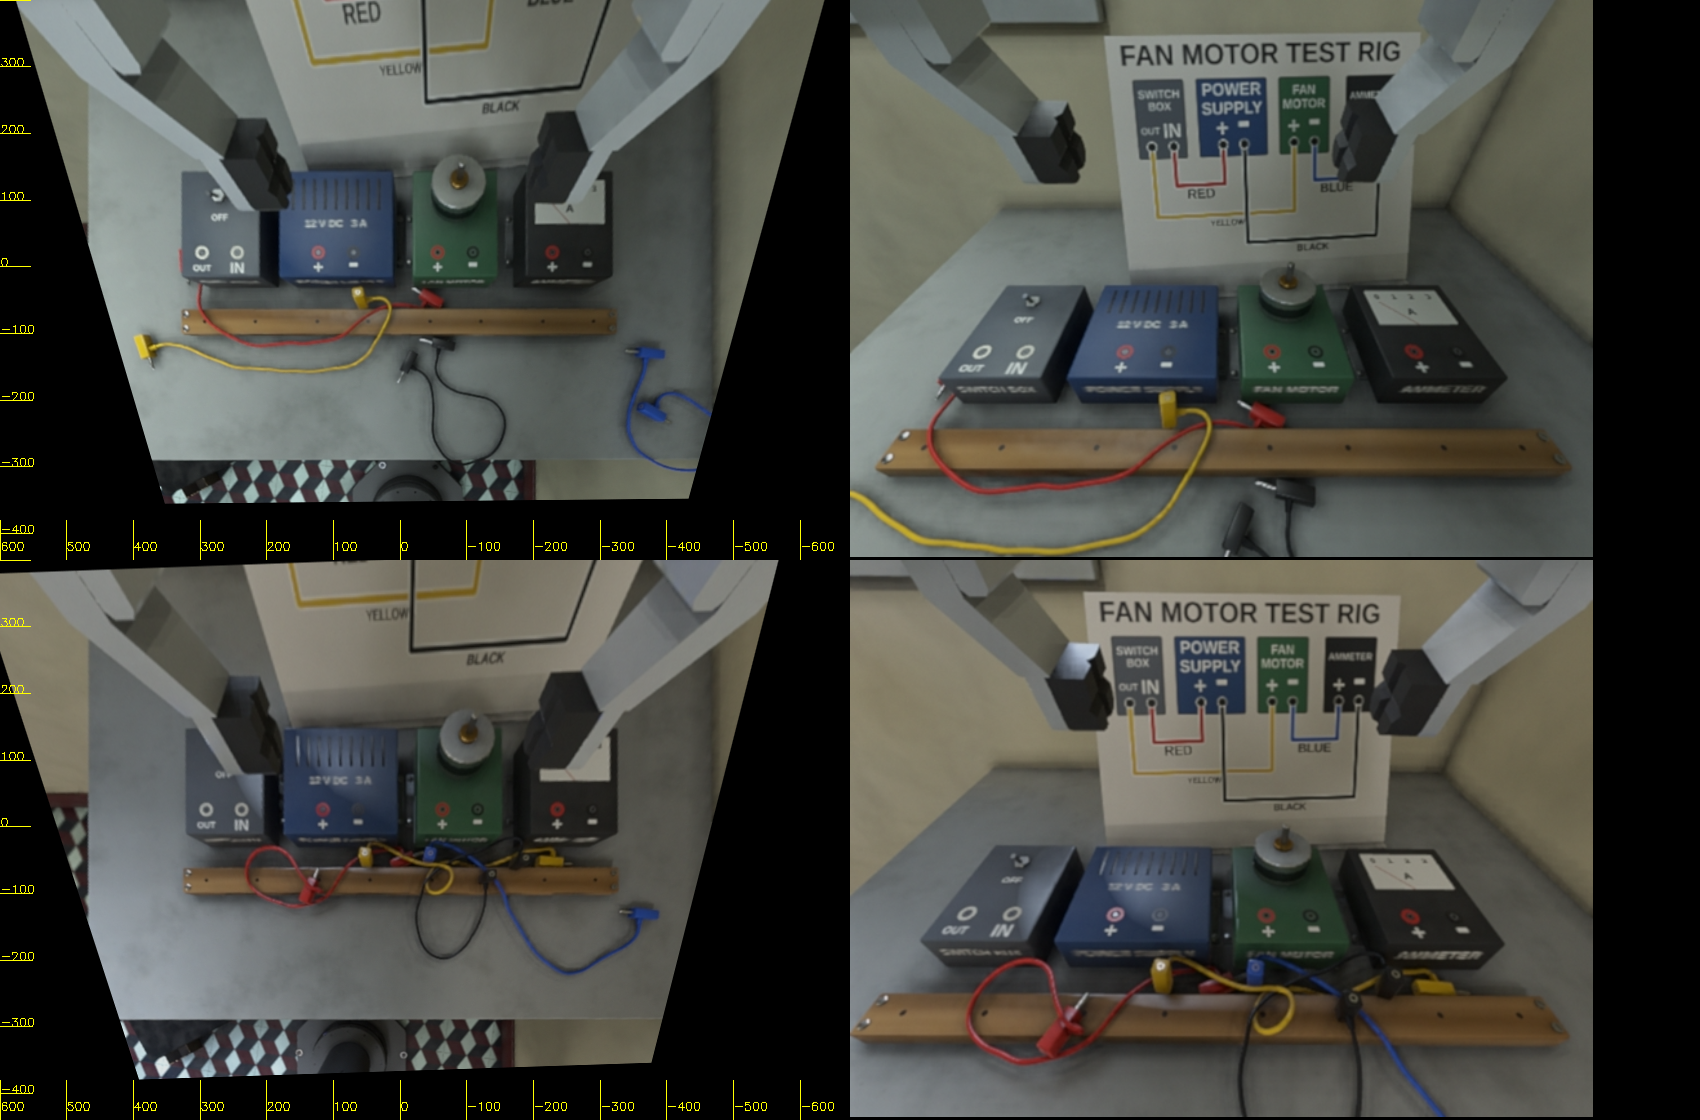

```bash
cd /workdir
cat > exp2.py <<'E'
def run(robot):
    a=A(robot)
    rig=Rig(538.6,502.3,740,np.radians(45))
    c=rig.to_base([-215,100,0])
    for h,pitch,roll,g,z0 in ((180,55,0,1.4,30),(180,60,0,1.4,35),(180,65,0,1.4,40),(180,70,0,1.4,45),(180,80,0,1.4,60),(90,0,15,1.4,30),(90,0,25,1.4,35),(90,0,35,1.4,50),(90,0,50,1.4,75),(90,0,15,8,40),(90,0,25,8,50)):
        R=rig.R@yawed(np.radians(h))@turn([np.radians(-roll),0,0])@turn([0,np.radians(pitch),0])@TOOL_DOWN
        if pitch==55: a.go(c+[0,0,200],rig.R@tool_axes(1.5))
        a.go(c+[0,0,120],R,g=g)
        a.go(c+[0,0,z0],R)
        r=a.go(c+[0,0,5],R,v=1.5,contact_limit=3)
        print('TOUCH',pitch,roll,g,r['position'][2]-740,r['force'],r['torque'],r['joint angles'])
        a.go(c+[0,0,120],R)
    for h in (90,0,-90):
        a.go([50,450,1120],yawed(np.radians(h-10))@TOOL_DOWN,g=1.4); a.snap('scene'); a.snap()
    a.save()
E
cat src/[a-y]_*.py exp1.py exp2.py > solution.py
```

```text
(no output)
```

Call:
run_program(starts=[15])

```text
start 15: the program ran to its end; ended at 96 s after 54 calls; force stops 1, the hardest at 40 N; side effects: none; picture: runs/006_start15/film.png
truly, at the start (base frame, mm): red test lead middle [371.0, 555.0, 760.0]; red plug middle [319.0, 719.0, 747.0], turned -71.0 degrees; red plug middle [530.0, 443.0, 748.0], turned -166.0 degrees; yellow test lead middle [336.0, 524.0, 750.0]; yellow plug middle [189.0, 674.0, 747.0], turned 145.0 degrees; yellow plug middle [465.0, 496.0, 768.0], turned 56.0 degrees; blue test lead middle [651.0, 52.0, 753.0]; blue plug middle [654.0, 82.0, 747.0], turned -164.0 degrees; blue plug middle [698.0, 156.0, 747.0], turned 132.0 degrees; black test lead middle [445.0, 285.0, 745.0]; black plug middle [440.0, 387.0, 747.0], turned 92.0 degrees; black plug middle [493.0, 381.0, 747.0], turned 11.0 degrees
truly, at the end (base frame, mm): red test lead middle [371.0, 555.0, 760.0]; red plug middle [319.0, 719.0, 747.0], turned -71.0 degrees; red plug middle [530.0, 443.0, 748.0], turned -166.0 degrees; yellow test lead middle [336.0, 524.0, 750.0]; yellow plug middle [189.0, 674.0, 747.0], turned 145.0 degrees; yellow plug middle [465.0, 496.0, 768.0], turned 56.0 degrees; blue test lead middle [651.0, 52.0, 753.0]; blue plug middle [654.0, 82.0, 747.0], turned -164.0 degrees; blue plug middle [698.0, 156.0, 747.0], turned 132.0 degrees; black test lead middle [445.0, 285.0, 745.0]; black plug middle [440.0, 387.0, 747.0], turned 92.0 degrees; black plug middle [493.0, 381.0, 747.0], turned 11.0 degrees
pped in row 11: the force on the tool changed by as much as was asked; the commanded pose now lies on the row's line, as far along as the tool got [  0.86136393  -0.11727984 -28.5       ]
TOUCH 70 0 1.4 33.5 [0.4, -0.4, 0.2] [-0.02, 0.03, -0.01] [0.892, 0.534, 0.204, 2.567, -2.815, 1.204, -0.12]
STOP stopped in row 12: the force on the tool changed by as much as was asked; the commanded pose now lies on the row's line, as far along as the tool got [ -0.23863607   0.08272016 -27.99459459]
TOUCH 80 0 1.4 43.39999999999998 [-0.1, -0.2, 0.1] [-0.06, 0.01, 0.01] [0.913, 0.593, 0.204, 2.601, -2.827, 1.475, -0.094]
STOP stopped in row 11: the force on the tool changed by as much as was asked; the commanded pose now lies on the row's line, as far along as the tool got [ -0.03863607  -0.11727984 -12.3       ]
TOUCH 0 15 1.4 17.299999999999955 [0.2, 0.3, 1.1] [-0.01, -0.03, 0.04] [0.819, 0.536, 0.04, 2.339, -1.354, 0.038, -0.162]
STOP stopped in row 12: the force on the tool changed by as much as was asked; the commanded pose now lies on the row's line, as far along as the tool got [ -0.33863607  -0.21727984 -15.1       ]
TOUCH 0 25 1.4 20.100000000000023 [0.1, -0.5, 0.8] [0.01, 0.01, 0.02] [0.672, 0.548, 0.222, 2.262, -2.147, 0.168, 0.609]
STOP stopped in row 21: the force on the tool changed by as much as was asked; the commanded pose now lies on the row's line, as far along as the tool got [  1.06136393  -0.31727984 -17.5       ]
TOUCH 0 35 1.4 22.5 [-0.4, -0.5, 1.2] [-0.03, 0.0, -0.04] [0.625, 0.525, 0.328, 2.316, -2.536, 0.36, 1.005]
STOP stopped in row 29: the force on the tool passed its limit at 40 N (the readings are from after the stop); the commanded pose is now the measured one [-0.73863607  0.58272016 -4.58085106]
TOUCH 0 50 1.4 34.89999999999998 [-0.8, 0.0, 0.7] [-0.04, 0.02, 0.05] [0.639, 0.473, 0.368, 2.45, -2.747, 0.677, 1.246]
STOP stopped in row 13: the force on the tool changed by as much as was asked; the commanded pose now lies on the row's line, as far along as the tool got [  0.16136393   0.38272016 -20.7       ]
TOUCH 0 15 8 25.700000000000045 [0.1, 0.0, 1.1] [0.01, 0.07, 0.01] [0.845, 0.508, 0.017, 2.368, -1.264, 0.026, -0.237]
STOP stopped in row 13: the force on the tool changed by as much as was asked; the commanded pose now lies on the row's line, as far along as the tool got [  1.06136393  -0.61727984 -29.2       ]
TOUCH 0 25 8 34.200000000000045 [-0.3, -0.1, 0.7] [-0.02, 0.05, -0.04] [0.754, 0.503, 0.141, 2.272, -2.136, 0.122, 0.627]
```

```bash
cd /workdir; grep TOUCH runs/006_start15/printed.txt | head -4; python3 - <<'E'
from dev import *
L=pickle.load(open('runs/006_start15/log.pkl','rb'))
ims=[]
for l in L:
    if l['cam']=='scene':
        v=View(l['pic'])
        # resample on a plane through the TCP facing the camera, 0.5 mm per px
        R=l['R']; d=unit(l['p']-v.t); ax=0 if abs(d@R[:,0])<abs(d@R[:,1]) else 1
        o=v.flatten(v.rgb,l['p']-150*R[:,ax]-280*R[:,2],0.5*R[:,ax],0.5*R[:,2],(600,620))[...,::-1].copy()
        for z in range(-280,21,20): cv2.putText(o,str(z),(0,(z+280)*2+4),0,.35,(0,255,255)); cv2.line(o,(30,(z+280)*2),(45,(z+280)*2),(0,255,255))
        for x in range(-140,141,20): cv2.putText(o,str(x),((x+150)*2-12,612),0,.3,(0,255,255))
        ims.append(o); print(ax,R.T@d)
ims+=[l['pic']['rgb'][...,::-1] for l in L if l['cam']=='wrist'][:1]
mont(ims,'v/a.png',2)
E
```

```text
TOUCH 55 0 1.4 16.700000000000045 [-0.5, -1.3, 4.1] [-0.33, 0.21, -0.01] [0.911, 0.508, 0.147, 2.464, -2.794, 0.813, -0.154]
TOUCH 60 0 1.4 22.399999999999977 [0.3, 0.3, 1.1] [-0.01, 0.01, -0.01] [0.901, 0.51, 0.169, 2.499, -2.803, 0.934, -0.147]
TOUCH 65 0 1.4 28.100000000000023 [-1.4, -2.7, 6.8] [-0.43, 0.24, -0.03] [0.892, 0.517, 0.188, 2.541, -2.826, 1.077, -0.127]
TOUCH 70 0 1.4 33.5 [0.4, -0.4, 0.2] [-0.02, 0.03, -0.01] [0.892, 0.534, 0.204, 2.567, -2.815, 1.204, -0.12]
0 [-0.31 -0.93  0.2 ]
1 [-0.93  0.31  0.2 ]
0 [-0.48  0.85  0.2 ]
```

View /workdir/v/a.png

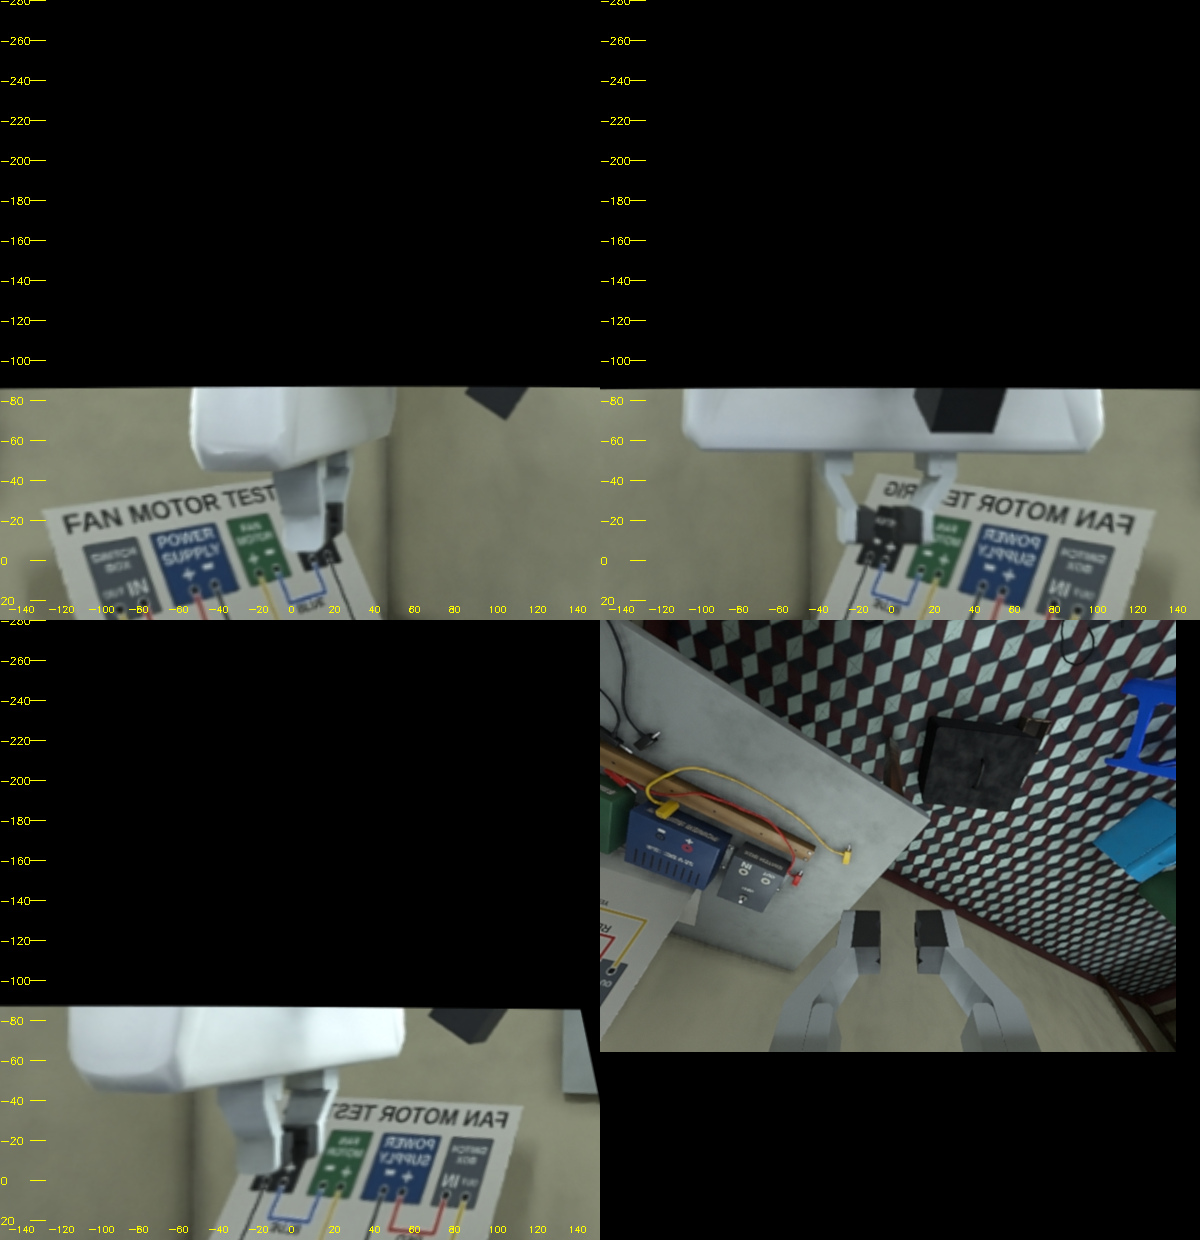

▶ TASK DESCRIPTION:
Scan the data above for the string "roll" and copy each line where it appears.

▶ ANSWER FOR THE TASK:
    for h,pitch,roll,g,z0 in ((180,55,0,1.4,30),(180,60,0,1.4,35),(180,65,0,1.4,40),(180,70,0,1.4,45),(180,80,0,1.4,60),(90,0,15,1.4,30),(90,0,25,1.4,35),(90,0,35,1.4,50),(90,0,50,1.4,75),(90,0,15,8,40),(90,0,25,8,50)):
        R=rig.R@yawed(np.radians(h))@turn([np.radians(-roll),0,0])@turn([0,np.radians(pitch),0])@TOOL_DOWN
        print('TOUCH',pitch,roll,g,r['position'][2]-740,r['force'],r['torque'],r['joint angles'])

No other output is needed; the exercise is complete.